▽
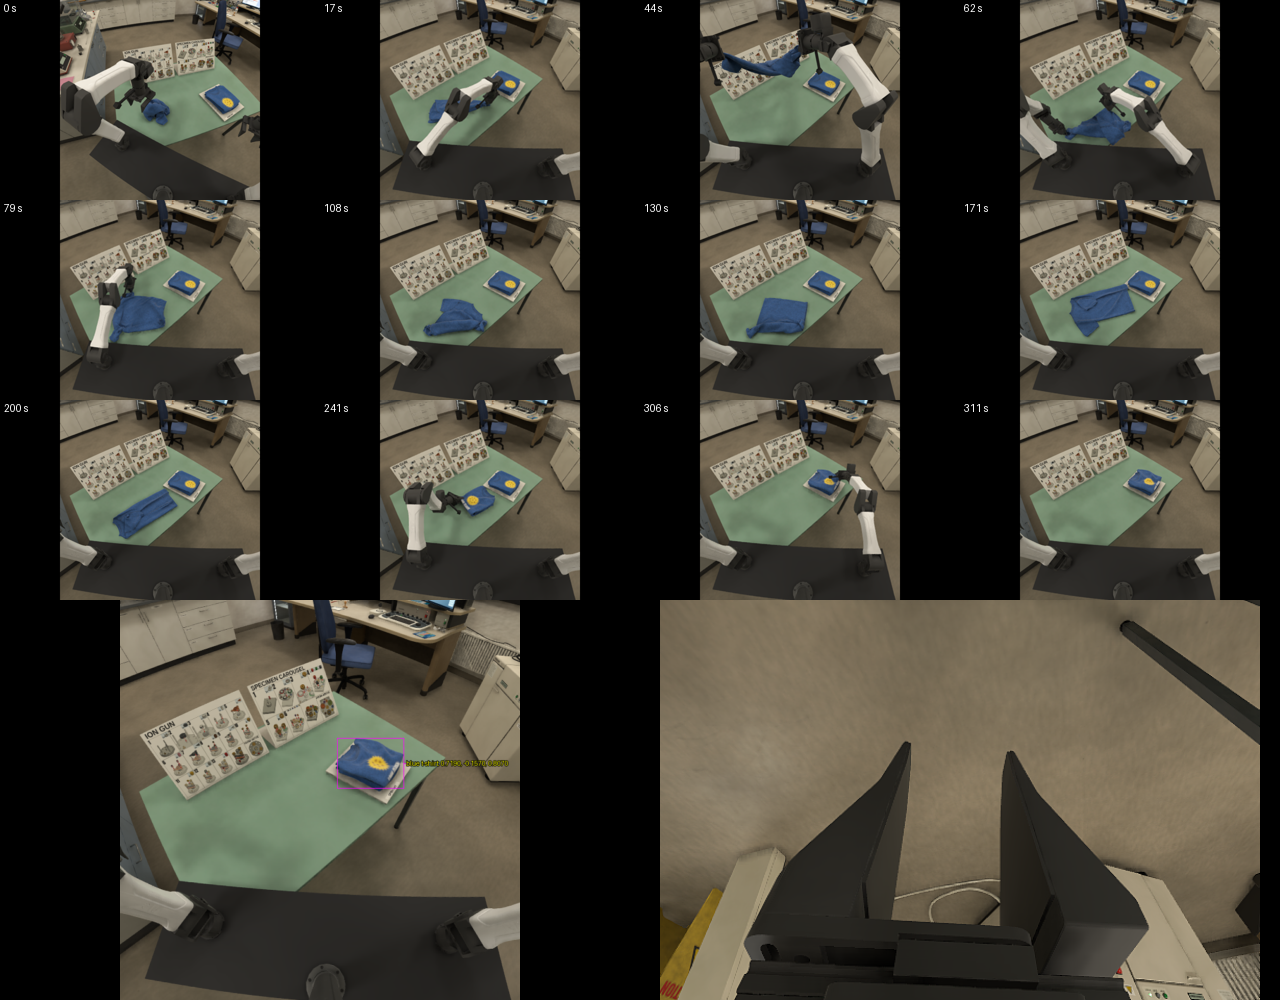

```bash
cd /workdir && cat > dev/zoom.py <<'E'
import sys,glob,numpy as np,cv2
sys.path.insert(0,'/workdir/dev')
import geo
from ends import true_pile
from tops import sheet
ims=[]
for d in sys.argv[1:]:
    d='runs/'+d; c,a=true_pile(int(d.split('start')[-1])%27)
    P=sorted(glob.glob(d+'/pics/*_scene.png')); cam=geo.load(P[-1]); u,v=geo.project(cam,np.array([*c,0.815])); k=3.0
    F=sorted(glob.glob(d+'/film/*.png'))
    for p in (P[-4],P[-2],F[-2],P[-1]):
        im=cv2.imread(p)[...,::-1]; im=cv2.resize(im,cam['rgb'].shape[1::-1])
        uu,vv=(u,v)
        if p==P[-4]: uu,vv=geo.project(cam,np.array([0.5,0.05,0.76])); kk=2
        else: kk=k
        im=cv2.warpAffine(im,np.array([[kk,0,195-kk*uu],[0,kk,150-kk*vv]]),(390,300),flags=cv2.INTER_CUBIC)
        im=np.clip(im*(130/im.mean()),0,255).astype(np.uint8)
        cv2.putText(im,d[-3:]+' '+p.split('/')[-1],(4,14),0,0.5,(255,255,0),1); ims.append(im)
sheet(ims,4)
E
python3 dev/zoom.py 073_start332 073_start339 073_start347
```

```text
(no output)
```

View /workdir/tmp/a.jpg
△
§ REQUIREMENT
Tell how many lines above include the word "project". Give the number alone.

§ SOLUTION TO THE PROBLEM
2